2
votes

My iPad app uses the standard UISplitViewController. My problem is, if I

  • Rotate to portrait, I put a Popover button for the Master list - Fine
  • Select an item via the popover, that changes the detailview (This uses a prepareForSegue which sets self.splitViewController.delegate = newViewDetailViewController;
  • The resulting detailview is now missing a popoverbutton. If I rotate to landscape, the master list appears. If I then again rotate to portrait, a popoverbutton appears.

So - How can I ensure willHideViewController will be called on viewDidLoad, for example? I can detect what the orientation is, but I still need the barbuttonitem and popovercontroller needed in

- (void)splitViewController:(UISplitViewController *)splitController willHideViewController:(UIViewController *)viewController withBarButtonItem:(UIBarButtonItem *)barButtonItem forPopoverController:(UIPopoverController *)popoverController

For now I am following Apples MultipleDetailView example as suggested here.

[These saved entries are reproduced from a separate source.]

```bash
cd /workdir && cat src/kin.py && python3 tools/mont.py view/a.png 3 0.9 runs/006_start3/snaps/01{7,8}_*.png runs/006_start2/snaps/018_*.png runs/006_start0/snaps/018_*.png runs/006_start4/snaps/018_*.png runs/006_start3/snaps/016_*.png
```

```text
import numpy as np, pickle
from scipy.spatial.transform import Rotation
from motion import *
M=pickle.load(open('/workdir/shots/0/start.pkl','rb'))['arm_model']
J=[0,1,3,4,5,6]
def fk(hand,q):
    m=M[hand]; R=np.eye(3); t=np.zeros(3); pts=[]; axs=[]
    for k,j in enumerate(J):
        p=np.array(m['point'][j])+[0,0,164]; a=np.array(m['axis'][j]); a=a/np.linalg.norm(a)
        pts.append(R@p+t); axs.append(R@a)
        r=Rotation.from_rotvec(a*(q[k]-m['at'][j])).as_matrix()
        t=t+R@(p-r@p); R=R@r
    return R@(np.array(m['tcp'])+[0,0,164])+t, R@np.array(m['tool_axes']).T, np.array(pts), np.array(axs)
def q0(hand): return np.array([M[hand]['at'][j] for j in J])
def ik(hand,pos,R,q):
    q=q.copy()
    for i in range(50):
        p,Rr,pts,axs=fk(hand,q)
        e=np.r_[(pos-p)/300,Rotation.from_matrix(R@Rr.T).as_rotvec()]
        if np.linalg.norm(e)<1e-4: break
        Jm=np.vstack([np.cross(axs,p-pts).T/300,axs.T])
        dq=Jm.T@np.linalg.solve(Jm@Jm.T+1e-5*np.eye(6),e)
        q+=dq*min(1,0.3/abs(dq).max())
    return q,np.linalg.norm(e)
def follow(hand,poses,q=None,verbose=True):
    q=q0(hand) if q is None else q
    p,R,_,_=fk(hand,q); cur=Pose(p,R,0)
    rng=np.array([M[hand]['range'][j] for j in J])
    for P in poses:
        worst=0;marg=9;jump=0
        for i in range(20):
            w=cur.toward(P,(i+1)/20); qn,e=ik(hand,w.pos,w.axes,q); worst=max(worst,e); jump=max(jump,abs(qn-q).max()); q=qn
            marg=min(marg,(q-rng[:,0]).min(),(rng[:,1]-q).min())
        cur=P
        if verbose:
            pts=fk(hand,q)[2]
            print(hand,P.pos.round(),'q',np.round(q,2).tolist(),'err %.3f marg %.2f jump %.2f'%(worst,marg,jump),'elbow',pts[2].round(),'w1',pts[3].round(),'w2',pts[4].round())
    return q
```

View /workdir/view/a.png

But since I am having multiple MasterControllers as well, it's a real hassle to store (a static) pointer to the popoverbutton item and setting it every time I push a level on my masterview controller.

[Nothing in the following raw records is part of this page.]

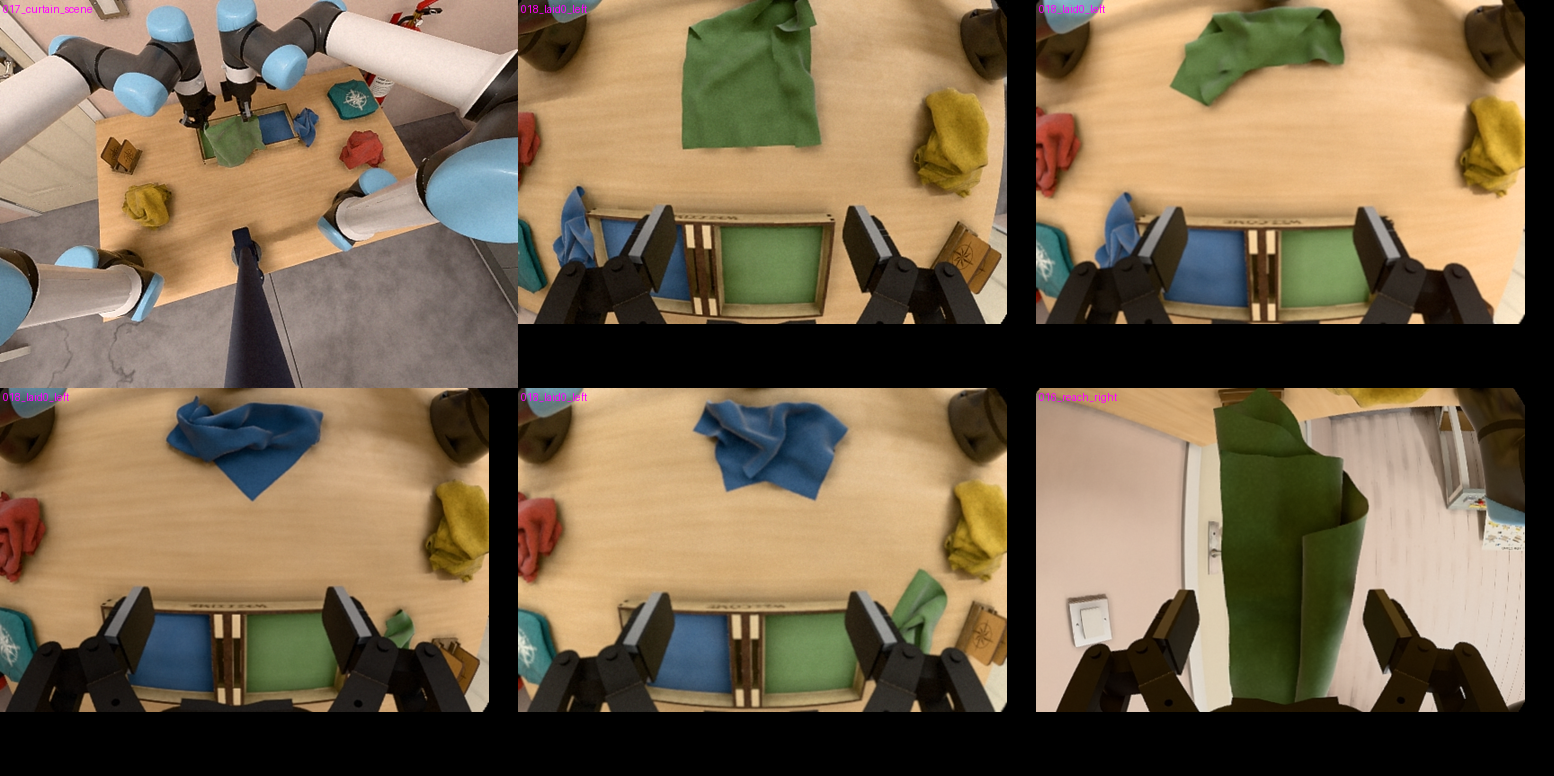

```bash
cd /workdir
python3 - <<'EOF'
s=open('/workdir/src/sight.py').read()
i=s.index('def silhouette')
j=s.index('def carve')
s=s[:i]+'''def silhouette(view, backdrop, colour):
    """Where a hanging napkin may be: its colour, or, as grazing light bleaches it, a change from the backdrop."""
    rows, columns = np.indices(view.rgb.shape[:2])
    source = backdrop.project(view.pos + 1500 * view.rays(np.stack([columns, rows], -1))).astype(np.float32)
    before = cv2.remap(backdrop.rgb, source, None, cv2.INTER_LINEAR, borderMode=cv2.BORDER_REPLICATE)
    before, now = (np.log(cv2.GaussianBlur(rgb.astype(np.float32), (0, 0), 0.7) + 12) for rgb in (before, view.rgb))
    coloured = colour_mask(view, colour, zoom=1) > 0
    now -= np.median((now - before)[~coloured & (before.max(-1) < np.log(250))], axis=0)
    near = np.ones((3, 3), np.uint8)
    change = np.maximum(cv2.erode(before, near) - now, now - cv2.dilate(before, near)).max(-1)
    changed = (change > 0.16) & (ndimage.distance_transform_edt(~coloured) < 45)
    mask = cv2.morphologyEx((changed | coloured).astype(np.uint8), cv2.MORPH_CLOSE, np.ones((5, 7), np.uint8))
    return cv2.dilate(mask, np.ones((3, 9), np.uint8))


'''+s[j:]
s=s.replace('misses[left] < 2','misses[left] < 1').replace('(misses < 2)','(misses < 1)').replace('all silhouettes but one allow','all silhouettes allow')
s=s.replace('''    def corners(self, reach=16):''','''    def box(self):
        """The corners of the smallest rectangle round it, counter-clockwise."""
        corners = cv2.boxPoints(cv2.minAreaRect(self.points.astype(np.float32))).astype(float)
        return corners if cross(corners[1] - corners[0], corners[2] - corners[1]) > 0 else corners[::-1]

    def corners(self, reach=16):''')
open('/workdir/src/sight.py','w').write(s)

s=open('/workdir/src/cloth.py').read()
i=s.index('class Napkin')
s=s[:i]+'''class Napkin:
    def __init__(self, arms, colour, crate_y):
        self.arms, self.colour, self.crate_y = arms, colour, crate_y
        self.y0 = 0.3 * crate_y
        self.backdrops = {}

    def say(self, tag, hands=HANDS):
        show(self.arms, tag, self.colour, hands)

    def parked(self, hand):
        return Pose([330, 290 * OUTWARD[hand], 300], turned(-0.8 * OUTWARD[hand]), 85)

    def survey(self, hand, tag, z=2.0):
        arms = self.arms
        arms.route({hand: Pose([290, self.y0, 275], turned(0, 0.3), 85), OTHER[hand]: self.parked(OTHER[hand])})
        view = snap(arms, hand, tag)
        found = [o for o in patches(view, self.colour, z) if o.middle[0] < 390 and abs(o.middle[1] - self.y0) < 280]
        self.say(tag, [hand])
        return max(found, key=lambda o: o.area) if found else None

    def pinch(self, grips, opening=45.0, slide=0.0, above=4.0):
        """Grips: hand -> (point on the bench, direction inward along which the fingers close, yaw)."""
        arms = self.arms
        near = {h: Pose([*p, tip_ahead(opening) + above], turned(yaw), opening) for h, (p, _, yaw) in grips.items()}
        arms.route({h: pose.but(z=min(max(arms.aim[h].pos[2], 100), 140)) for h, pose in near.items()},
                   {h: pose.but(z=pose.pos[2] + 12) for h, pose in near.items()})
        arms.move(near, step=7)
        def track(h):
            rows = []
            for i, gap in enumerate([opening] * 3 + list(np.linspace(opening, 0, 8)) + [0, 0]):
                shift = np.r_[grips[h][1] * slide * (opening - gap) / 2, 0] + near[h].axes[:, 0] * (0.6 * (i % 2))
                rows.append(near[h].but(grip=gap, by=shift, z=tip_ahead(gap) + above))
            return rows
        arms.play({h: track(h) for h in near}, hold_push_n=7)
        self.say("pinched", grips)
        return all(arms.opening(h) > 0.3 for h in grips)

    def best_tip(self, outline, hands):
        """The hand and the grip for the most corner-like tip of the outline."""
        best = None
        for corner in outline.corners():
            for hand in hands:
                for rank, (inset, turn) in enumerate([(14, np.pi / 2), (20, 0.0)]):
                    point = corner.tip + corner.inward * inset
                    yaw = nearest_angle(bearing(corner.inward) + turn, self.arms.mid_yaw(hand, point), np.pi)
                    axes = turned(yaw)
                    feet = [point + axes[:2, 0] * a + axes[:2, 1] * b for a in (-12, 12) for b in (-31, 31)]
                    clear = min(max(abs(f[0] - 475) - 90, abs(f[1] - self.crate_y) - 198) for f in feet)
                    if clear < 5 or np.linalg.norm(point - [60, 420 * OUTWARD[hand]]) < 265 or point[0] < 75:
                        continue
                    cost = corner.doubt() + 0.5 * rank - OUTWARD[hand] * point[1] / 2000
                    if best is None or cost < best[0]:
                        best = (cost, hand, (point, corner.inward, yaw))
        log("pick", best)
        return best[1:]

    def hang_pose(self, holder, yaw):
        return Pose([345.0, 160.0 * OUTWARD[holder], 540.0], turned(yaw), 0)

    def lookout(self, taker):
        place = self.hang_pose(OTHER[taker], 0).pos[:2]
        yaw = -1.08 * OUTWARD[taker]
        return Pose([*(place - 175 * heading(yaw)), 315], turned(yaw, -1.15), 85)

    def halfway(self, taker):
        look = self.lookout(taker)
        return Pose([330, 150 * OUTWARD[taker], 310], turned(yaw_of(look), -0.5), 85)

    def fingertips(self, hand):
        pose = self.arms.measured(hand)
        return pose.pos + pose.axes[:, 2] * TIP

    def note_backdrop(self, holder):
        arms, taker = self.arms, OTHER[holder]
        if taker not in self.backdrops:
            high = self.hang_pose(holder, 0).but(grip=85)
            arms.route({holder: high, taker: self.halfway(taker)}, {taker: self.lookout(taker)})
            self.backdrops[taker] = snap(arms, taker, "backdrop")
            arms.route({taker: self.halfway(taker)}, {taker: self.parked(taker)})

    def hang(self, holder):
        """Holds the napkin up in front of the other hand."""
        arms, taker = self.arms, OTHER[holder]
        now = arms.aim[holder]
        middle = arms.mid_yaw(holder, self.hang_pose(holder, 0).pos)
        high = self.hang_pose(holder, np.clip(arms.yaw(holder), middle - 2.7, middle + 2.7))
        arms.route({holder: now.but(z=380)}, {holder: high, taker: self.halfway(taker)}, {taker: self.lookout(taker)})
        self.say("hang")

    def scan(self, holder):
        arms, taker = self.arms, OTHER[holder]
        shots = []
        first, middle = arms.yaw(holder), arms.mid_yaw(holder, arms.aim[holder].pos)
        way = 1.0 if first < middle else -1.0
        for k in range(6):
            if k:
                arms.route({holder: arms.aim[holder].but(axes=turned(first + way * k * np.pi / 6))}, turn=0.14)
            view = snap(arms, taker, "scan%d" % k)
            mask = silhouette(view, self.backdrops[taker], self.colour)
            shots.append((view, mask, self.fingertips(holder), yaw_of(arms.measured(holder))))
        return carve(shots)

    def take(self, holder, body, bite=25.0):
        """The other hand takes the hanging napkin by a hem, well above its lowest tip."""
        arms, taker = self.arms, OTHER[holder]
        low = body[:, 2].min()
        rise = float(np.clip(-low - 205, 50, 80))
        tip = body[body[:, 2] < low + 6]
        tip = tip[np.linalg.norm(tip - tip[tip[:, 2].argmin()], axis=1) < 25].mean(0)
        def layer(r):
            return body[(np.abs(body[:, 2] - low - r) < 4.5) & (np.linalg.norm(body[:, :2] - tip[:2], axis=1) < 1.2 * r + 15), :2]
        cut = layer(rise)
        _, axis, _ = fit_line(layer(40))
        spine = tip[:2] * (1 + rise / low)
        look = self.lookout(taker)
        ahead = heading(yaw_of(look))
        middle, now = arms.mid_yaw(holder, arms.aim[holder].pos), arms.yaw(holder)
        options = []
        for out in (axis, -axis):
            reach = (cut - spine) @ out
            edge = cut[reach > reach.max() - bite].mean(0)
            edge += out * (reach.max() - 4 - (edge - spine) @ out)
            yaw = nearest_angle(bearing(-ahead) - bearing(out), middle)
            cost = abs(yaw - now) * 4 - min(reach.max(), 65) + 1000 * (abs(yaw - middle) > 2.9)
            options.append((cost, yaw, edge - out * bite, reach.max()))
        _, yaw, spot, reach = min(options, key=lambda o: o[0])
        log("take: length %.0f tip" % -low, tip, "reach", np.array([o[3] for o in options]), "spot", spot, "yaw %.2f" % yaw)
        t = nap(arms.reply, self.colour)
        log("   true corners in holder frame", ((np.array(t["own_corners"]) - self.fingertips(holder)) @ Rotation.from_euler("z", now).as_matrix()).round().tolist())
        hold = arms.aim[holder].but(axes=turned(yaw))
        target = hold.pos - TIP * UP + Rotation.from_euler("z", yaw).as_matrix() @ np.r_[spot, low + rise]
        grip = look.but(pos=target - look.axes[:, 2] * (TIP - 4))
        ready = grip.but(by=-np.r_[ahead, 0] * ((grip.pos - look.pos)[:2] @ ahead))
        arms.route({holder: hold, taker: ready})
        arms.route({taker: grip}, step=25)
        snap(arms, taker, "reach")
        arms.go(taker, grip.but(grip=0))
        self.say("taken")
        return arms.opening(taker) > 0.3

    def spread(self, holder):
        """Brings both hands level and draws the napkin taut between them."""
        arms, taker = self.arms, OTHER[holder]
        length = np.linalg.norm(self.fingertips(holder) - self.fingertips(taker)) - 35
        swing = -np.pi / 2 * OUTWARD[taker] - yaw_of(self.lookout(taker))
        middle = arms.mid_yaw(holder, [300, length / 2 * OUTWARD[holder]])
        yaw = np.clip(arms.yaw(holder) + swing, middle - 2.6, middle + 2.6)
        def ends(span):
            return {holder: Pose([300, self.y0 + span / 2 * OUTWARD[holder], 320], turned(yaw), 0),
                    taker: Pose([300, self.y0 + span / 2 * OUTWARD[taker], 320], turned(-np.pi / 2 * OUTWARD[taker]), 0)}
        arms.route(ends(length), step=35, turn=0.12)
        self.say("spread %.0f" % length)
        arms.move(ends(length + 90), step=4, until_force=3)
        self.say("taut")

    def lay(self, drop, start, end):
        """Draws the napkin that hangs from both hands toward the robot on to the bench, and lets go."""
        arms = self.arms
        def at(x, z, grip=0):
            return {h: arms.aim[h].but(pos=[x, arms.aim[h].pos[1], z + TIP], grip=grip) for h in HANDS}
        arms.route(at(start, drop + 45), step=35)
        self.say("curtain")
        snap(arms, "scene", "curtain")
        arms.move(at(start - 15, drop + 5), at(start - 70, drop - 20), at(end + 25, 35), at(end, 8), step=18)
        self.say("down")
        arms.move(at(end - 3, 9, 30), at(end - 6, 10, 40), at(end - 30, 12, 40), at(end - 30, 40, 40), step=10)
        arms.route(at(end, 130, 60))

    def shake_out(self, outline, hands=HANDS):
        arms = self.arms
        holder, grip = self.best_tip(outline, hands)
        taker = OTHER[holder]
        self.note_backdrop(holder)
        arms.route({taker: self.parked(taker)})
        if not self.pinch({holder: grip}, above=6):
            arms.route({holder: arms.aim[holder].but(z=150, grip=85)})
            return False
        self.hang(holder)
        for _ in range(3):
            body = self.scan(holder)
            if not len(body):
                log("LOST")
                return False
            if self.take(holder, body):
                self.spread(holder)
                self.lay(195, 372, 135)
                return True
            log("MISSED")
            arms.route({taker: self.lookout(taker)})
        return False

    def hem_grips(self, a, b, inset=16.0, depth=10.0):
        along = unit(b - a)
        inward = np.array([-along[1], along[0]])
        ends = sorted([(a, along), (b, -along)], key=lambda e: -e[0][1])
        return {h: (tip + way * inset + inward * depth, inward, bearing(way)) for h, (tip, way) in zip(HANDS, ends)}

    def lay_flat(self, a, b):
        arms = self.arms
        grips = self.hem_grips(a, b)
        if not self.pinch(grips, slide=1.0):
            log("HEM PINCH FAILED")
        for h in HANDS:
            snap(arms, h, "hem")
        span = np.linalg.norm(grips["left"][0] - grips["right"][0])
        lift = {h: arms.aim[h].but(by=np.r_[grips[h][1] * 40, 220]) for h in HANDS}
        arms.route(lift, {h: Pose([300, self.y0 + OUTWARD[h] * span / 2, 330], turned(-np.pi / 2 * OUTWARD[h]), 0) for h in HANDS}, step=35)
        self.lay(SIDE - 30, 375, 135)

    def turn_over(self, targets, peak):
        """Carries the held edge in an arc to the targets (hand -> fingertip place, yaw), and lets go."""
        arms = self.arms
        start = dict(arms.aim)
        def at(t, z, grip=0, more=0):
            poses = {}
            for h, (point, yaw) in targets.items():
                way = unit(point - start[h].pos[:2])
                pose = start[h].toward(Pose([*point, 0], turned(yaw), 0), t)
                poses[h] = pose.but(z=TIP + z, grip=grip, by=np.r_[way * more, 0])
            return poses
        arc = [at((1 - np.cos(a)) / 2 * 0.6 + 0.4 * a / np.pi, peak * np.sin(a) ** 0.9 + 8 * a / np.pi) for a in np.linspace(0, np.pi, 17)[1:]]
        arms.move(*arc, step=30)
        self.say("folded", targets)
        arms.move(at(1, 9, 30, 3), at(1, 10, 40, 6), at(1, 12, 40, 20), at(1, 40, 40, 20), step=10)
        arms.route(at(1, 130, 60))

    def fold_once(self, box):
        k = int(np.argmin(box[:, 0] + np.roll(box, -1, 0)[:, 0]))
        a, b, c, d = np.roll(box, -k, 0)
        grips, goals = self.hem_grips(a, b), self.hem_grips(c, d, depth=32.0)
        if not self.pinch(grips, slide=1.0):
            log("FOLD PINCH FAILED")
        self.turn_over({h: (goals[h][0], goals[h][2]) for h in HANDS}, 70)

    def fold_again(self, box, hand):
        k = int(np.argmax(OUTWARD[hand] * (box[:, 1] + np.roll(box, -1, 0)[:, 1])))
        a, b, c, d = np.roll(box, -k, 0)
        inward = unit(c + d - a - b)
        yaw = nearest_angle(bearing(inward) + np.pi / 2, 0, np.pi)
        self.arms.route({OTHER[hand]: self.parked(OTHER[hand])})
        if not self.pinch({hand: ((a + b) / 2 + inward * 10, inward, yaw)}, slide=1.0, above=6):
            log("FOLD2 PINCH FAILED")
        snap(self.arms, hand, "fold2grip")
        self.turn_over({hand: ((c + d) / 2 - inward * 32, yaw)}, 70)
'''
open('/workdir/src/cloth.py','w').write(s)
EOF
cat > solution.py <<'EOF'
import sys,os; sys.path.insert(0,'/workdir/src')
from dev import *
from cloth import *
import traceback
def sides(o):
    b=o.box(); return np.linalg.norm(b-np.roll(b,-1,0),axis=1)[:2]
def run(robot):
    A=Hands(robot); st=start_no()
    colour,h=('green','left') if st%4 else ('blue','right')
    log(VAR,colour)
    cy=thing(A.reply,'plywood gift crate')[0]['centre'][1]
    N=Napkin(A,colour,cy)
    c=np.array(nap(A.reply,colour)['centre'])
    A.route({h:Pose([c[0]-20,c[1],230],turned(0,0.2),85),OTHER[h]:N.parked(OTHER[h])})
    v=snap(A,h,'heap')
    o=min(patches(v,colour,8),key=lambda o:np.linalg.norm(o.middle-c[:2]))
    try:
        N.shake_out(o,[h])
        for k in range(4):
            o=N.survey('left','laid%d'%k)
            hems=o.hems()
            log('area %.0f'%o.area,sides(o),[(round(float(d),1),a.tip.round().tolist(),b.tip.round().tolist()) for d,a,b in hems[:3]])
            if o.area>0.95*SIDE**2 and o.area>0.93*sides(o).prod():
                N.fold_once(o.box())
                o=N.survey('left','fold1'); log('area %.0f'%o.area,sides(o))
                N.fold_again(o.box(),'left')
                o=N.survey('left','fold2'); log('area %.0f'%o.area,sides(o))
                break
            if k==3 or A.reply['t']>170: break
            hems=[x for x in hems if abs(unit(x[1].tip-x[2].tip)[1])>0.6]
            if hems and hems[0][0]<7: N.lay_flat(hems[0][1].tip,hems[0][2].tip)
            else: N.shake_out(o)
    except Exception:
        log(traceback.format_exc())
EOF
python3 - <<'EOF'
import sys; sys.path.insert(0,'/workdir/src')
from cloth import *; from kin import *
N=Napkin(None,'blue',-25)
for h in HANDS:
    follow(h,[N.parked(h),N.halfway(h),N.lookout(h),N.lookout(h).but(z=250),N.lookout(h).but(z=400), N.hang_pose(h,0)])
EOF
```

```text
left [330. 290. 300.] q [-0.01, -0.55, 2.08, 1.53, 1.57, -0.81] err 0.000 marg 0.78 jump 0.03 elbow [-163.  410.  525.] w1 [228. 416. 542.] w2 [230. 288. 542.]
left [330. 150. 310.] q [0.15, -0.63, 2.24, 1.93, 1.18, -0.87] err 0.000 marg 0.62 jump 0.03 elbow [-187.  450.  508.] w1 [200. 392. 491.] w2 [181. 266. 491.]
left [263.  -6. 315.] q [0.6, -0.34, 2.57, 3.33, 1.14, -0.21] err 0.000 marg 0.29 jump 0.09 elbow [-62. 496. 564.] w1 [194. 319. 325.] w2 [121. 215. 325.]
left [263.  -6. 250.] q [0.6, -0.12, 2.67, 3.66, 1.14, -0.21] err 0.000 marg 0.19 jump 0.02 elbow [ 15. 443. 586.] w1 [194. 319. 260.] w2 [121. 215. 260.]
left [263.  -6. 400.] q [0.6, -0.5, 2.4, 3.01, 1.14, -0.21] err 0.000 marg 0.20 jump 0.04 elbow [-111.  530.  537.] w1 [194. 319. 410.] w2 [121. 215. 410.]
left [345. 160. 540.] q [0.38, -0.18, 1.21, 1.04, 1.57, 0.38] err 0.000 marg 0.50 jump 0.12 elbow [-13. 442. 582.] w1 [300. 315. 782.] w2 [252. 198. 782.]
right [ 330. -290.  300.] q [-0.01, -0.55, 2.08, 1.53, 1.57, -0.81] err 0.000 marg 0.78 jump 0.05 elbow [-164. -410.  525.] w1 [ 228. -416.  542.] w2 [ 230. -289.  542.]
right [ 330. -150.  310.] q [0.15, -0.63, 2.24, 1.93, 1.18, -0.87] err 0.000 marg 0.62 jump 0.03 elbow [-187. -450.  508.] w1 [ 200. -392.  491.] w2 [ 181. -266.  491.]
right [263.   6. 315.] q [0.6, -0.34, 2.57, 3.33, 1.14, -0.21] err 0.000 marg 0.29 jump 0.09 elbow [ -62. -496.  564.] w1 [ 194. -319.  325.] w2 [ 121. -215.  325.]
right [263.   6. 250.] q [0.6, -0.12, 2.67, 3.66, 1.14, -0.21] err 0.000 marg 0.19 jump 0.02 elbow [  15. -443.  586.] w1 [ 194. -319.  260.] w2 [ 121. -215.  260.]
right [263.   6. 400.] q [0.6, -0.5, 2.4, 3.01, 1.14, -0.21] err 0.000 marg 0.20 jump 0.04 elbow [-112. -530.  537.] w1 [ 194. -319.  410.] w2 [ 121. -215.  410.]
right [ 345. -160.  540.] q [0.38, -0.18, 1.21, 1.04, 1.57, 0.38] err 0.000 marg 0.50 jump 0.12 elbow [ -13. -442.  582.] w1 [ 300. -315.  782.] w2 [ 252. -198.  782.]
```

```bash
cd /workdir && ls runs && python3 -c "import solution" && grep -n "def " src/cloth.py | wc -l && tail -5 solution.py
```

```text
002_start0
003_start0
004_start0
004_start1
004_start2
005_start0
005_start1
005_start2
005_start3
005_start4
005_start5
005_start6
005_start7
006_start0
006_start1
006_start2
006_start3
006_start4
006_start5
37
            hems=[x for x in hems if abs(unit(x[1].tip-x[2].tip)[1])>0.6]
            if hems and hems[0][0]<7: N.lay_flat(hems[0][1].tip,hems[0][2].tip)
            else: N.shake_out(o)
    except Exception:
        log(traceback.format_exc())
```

Hopefully, someone has a good way of solving this problem :-)

1
I'm having this same issue, did you ever get it figured out?Bek
I ended using the example I linked to from Apple. It wasn't an issue with multiple mastercontrollers, since I realized that the popoverbutton gets delivered to me in the willHideViewController method. So, I have a SubstitutableDetailViewController protocol that my detail views implement.CracyD
I'm having the same problem, and I'm using the same Apple sample code that uses the SubstitutableDetailViewController protocol. It doesn't receive (void)splitViewController:(UISplitViewController*)svc willShowViewController:(UIViewController *)aViewController invalidatingBarButtonItem:(UIBarButtonItem *)barButtonItem when the view controller was loaded before and rotated when it was not visible.avance

1 Answers

3
votes

I ran into the same problem and finally figured out what was missing. There is a little code in the AppDelegate to performs some initialization. It is in the didFinishLaunchingWithOptions method. Here is the code that goes in there:

UISplitViewController *splitViewController = (UISplitViewController *)self.window.rootViewController;
UINavigationController *navigationController = [splitViewController.viewControllers lastObject];
splitViewController.delegate = (id)navigationController.topViewController;

They're all important to operate the split view controller, but the last line is the most line for getting the method to fire is the last one. I am building a universal application and this was missing. To ensure that it didn't affect my iPhone side I wrapped it in a UI_USER_INTERFACE_IDIOM check.